JAKARTA, GURINDAM .TV— Deklarasi Pilpres 17 April 2019 yang dilakukan kubu Prabowo Subianto dengan diiringi pernyataan bahwa dirinya telah resmi menjadi Presiden RI periode 2019-2024 sebelum keputusan resmi KPU dinilai terlalu dini.

“Deklarasi (Prabowo) itu juga telah mencederai nilai-nilai demokrasi yang telah dibangun di negara besar seperti Indonesia ini,” kata Ketua umum Penggerak Ekonomi Rakyat Jokowi-Ma’ruf Amin (Koper Jomin) H Ayep Zaki Sabtu (20/4/2019).

Koper Jomin berharap, semua pihak yang terlibat dalam pesta demokrasi ini menyatakan dan menunjukkan sikap sabar atas apa pun yang telah dan akan ditetapkan oleh KPU dalam masa penghitungan suara. 

“Sikap sabar yang ditunjukkan oleh pasangan Jokowi-Ma’ruf Amin dalam menunggu pernyataan resmi KPU merupakan tauladan yang patut ditiru,” ujarnya.

Sabar, lanjut Zaki, yang diiringi dengan sikap hormat kepada keputusan penyelenggara pemilu adalah sifat pemenang sejati dalam arti pemenang Pilpres sesungguhnya. 

“Sifat inilah yang menjauhkan negeri ini dari malapetaka perpecahan. Pasangan 01 tidak serta merta mengklaim pemenangan meskipun angka perhitungan dari quick count menunjukkan bahwa kemenangan ada di tangannya. Kita bangga dengan pasangan 01 ini,” tutur Zaki.

Menurut Zaki, inilah sikap pemenang yang sesungguhnya. Menang dalam angka, menang dalam kesabaran, menang dalam menjaga kerukunan, menang dalam menunggu hasil real count dan penetapan resmi dari KPU siapa pemenang Pilpres tahun 2019 yang sesungguhnya.

Dikatakan Zaki, mendeklarasikan diri sebagai pemenang dan claiming diri menjadi presiden RI sebelum keputusan dari KPU sejatinya telah meruntuhkan nilai-nilai demokrasi yang dibangun di negara ini. 

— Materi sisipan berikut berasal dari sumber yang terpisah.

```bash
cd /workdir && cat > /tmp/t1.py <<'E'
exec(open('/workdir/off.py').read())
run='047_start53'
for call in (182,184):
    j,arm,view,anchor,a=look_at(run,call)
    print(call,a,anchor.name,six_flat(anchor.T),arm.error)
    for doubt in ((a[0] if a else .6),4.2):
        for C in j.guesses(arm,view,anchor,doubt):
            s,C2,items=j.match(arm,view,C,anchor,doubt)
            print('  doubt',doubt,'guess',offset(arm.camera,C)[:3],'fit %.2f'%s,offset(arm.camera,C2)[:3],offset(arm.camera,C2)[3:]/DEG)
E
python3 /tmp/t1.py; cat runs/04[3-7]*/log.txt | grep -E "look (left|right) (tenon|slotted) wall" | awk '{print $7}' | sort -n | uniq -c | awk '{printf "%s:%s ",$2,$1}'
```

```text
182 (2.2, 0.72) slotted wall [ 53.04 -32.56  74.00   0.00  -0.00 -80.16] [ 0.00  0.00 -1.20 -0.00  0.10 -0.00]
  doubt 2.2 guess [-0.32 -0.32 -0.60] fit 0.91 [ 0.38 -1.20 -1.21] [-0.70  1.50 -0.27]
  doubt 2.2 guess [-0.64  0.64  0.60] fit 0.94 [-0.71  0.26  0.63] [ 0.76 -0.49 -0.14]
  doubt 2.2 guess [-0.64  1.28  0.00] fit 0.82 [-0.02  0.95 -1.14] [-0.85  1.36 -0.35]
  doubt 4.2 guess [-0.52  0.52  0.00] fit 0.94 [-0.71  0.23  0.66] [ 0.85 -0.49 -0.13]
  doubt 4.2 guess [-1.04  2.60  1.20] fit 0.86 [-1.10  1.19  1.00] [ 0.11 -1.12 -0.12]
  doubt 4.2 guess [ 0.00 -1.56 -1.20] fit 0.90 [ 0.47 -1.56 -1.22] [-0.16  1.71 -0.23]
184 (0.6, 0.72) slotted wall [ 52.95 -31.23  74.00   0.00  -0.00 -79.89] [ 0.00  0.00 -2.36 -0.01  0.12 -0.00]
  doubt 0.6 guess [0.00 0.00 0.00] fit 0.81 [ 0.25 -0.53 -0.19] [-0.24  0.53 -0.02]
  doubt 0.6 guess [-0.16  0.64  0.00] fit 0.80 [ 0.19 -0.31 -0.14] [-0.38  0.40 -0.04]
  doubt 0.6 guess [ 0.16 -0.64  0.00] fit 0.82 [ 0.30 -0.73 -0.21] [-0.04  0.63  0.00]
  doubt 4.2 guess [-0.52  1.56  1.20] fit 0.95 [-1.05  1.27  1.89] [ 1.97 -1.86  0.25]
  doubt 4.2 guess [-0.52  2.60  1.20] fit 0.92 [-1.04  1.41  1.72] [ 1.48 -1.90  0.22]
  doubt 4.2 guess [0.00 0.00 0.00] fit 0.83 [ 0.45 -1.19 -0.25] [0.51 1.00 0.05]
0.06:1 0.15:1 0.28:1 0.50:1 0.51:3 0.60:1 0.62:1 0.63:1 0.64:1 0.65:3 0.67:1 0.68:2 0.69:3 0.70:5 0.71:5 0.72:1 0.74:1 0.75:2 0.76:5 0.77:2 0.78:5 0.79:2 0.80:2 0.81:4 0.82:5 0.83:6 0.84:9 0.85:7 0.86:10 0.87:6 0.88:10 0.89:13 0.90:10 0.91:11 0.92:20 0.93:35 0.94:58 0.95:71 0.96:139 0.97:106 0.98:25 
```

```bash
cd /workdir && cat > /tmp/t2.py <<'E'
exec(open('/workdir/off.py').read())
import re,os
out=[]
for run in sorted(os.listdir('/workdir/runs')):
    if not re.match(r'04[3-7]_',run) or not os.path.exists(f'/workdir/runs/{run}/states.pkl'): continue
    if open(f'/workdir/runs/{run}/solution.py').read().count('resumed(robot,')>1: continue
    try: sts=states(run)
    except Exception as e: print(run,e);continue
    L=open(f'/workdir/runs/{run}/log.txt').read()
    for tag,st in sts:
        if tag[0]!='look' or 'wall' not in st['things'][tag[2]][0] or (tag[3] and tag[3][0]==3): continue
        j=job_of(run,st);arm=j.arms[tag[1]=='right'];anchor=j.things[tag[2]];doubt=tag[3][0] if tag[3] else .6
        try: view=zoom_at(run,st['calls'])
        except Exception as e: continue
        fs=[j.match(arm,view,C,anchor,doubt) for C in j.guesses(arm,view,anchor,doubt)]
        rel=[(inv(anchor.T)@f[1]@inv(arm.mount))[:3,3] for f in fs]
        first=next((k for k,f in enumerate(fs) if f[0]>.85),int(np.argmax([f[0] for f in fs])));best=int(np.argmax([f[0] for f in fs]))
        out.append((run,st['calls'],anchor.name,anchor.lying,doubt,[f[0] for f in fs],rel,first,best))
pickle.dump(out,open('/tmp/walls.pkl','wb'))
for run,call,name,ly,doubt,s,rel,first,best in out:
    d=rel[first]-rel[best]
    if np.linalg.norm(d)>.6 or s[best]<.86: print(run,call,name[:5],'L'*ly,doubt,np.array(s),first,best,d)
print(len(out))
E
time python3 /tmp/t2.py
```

“Sikap ini bukanlah sikap layaknya seorang juara sejati. Menghormati pemerintah berikut aparatur negaranya adalah bagian dari sikap seorang patriot bangsa,” tegasnya.

Bagaimana tidak, masih menurut Zaki, negara kita negara hukum. Jadi semuanya kita serahkan kepada peraturan dan perundang-undangan yang berlaku di negeri ini. Masa Perhitungan harus diisi oleh semua elemen yang terlibat dalam pesta demokrasi ini dengan kesejukan, kerukunan, dan kedamaian. 

“Janganlah masa ini diisi oleh ucapan dan tindakan yang membangkitkan potensi perpecahan di negara ini. Kita percayakan saja Pilpres ini pada KPU,” demikian Zaki menjelaskan.

Sebelumnya pada Rabu dan Kamis (19/4), Prabowo telah tiga kali mendeklarasikan kemenangannya di Pilpres 2019. Deklarasi itu diklaim berdasarkan hasil penghitungan tim internal Badan Pemenangan Nasional (BPN) Prabowo-Sandi.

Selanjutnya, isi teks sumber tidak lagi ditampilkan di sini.